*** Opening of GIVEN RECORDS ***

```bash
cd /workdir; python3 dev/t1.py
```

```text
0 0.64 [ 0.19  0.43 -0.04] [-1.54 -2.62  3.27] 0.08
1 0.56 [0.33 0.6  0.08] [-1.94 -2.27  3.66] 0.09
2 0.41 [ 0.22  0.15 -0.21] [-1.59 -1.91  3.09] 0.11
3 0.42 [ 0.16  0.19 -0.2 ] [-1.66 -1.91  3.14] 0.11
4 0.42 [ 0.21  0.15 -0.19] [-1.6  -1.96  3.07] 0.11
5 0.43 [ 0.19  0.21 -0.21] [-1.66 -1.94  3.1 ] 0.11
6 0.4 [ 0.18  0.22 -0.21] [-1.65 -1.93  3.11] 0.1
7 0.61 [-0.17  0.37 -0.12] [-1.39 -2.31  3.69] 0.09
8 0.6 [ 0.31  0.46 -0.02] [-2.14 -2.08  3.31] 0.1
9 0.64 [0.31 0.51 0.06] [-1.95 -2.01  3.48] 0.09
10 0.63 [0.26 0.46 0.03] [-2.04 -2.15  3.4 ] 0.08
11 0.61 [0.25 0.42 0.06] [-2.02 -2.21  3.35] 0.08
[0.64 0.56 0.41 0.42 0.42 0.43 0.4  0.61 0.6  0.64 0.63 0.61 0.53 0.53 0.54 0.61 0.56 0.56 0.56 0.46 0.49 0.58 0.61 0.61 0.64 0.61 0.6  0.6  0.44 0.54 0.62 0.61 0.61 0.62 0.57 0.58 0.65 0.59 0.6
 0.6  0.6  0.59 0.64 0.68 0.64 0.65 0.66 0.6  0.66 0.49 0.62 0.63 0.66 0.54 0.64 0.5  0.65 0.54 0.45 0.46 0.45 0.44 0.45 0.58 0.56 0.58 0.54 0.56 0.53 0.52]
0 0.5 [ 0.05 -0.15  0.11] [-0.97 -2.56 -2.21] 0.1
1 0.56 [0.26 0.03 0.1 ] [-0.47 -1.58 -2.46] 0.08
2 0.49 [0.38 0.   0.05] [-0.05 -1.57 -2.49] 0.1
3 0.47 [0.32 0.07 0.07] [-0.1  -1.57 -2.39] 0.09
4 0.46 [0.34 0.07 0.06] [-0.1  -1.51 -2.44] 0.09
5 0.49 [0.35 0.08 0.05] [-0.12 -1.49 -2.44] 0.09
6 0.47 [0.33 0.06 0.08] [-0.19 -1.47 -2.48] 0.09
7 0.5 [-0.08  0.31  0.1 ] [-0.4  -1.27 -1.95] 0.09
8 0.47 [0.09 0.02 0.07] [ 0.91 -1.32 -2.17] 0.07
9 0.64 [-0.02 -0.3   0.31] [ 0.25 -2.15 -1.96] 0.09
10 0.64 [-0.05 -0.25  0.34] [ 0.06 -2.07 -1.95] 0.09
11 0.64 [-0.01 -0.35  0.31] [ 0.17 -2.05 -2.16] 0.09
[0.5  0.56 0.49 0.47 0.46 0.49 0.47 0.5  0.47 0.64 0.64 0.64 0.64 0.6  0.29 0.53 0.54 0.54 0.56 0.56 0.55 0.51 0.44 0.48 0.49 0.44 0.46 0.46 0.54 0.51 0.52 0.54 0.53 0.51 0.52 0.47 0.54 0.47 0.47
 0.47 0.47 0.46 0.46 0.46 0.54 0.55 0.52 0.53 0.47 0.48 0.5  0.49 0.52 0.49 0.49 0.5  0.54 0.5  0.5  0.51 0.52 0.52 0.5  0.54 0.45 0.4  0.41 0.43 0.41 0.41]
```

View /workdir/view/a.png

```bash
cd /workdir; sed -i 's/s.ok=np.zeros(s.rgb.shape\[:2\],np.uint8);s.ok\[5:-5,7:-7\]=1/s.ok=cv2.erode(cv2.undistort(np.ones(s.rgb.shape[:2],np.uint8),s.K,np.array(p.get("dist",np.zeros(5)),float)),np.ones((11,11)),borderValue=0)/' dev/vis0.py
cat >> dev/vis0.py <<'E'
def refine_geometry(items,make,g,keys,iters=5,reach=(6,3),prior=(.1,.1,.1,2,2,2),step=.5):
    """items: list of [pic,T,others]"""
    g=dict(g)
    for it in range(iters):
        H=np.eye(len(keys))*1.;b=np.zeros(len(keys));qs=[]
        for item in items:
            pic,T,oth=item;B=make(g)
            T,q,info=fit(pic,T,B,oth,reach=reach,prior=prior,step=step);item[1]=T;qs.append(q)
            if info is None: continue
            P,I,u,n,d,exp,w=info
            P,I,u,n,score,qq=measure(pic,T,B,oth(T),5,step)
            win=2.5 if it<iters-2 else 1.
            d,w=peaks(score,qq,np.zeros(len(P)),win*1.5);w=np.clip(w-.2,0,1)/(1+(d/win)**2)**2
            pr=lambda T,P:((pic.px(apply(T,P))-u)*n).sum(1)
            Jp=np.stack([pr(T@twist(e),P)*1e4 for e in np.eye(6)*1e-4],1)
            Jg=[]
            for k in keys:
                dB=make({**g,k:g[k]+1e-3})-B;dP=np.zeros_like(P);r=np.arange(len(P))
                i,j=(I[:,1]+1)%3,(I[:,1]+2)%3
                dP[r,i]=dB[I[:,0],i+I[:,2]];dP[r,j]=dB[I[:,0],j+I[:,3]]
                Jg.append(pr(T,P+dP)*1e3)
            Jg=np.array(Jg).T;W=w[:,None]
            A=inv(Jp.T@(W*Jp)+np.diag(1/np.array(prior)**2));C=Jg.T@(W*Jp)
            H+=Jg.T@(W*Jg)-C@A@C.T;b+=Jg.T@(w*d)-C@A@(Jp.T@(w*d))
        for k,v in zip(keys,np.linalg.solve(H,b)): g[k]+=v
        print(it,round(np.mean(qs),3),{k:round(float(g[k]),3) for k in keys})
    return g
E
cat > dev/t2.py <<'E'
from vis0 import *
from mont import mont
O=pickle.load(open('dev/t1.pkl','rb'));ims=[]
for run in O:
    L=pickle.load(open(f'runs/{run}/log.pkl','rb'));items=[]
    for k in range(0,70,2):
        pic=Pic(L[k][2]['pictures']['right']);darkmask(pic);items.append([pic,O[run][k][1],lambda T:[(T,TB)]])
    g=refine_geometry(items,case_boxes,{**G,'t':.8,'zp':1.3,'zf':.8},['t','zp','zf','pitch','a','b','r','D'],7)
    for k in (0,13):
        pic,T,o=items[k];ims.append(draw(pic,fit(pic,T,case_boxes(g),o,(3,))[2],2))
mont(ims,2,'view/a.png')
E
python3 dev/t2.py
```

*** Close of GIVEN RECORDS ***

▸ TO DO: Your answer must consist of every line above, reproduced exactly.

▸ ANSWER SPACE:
```bash
cd /workdir; python3 dev/t1.py
```

```text
0 0.64 [ 0.19  0.43 -0.04] [-1.54 -2.62  3.27] 0.08
1 0.56 [0.33 0.6  0.08] [-1.94 -2.27  3.66] 0.09
2 0.41 [ 0.22  0.15 -0.21] [-1.59 -1.91  3.09] 0.11
3 0.42 [ 0.16  0.19 -0.2 ] [-1.66 -1.91  3.14] 0.11
4 0.42 [ 0.21  0.15 -0.19] [-1.6  -1.96  3.07] 0.11
5 0.43 [ 0.19  0.21 -0.21] [-1.66 -1.94  3.1 ] 0.11
6 0.4 [ 0.18  0.22 -0.21] [-1.65 -1.93  3.11] 0.1
7 0.61 [-0.17  0.37 -0.12] [-1.39 -2.31  3.69] 0.09
8 0.6 [ 0.31  0.46 -0.02] [-2.14 -2.08  3.31] 0.1
9 0.64 [0.31 0.51 0.06] [-1.95 -2.01  3.48] 0.09
10 0.63 [0.26 0.46 0.03] [-2.04 -2.15  3.4 ] 0.08
11 0.61 [0.25 0.42 0.06] [-2.02 -2.21  3.35] 0.08
[0.64 0.56 0.41 0.42 0.42 0.43 0.4  0.61 0.6  0.64 0.63 0.61 0.53 0.53 0.54 0.61 0.56 0.56 0.56 0.46 0.49 0.58 0.61 0.61 0.64 0.61 0.6  0.6  0.44 0.54 0.62 0.61 0.61 0.62 0.57 0.58 0.65 0.59 0.6
 0.6  0.6  0.59 0.64 0.68 0.64 0.65 0.66 0.6  0.66 0.49 0.62 0.63 0.66 0.54 0.64 0.5  0.65 0.54 0.45 0.46 0.45 0.44 0.45 0.58 0.56 0.58 0.54 0.56 0.53 0.52]
0 0.5 [ 0.05 -0.15  0.11] [-0.97 -2.56 -2.21] 0.1
1 0.56 [0.26 0.03 0.1 ] [-0.47 -1.58 -2.46] 0.08
2 0.49 [0.38 0.   0.05] [-0.05 -1.57 -2.49] 0.1
3 0.47 [0.32 0.07 0.07] [-0.1  -1.57 -2.39] 0.09
4 0.46 [0.34 0.07 0.06] [-0.1  -1.51 -2.44] 0.09
5 0.49 [0.35 0.08 0.05] [-0.12 -1.49 -2.44] 0.09
6 0.47 [0.33 0.06 0.08] [-0.19 -1.47 -2.48] 0.09
7 0.5 [-0.08  0.31  0.1 ] [-0.4  -1.27 -1.95] 0.09
8 0.47 [0.09 0.02 0.07] [ 0.91 -1.32 -2.17] 0.07
9 0.64 [-0.02 -0.3   0.31] [ 0.25 -2.15 -1.96] 0.09
10 0.64 [-0.05 -0.25  0.34] [ 0.06 -2.07 -1.95] 0.09
11 0.64 [-0.01 -0.35  0.31] [ 0.17 -2.05 -2.16] 0.09
[0.5  0.56 0.49 0.47 0.46 0.49 0.47 0.5  0.47 0.64 0.64 0.64 0.64 0.6  0.29 0.53 0.54 0.54 0.56 0.56 0.55 0.51 0.44 0.48 0.49 0.44 0.46 0.46 0.54 0.51 0.52 0.54 0.53 0.51 0.52 0.47 0.54 0.47 0.47
 0.47 0.47 0.46 0.46 0.46 0.54 0.55 0.52 0.53 0.47 0.48 0.5  0.49 0.52 0.49 0.49 0.5  0.54 0.5  0.5  0.51 0.52 0.52 0.5  0.54 0.45 0.4  0.41 0.43 0.41 0.41]
```

View /workdir/view/a.png

```bash
cd /workdir; sed -i 's/s.ok=np.zeros(s.rgb.shape\[:2\],np.uint8);s.ok\[5:-5,7:-7\]=1/s.ok=cv2.erode(cv2.undistort(np.ones(s.rgb.shape[:2],np.uint8),s.K,np.array(p.get("dist",np.zeros(5)),float)),np.ones((11,11)),borderValue=0)/' dev/vis0.py
cat >> dev/vis0.py <<'E'
def refine_geometry(items,make,g,keys,iters=5,reach=(6,3),prior=(.1,.1,.1,2,2,2),step=.5):
    """items: list of [pic,T,others]"""
    g=dict(g)
    for it in range(iters):
        H=np.eye(len(keys))*1.;b=np.zeros(len(keys));qs=[]
        for item in items:
            pic,T,oth=item;B=make(g)
            T,q,info=fit(pic,T,B,oth,reach=reach,prior=prior,step=step);item[1]=T;qs.append(q)
            if info is None: continue
            P,I,u,n,d,exp,w=info
            P,I,u,n,score,qq=measure(pic,T,B,oth(T),5,step)
            win=2.5 if it<iters-2 else 1.
            d,w=peaks(score,qq,np.zeros(len(P)),win*1.5);w=np.clip(w-.2,0,1)/(1+(d/win)**2)**2
            pr=lambda T,P:((pic.px(apply(T,P))-u)*n).sum(1)
            Jp=np.stack([pr(T@twist(e),P)*1e4 for e in np.eye(6)*1e-4],1)
            Jg=[]
            for k in keys:
                dB=make({**g,k:g[k]+1e-3})-B;dP=np.zeros_like(P);r=np.arange(len(P))
                i,j=(I[:,1]+1)%3,(I[:,1]+2)%3
                dP[r,i]=dB[I[:,0],i+I[:,2]];dP[r,j]=dB[I[:,0],j+I[:,3]]
                Jg.append(pr(T,P+dP)*1e3)
            Jg=np.array(Jg).T;W=w[:,None]
            A=inv(Jp.T@(W*Jp)+np.diag(1/np.array(prior)**2));C=Jg.T@(W*Jp)
            H+=Jg.T@(W*Jg)-C@A@C.T;b+=Jg.T@(w*d)-C@A@(Jp.T@(w*d))
        for k,v in zip(keys,np.linalg.solve(H,b)): g[k]+=v
        print(it,round(np.mean(qs),3),{k:round(float(g[k]),3) for k in keys})
    return g
E
cat > dev/t2.py <<'E'
from vis0 import *
from mont import mont
O=pickle.load(open('dev/t1.pkl','rb'));ims=[]
for run in O:
    L=pickle.load(open(f'runs/{run}/log.pkl','rb'));items=[]
    for k in range(0,70,2):
        pic=Pic(L[k][2]['pictures']['right']);darkmask(pic);items.append([pic,O[run][k][1],lambda T:[(T,TB)]])
    g=refine_geometry(items,case_boxes,{**G,'t':.8,'zp':1.3,'zf':.8},['t','zp','zf','pitch','a','b','r','D'],7)
    for k in (0,13):
        pic,T,o=items[k];ims.append(draw(pic,fit(pic,T,case_boxes(g),o,(3,))[2],2))
mont(ims,2,'view/a.png')
E
python3 dev/t2.py
```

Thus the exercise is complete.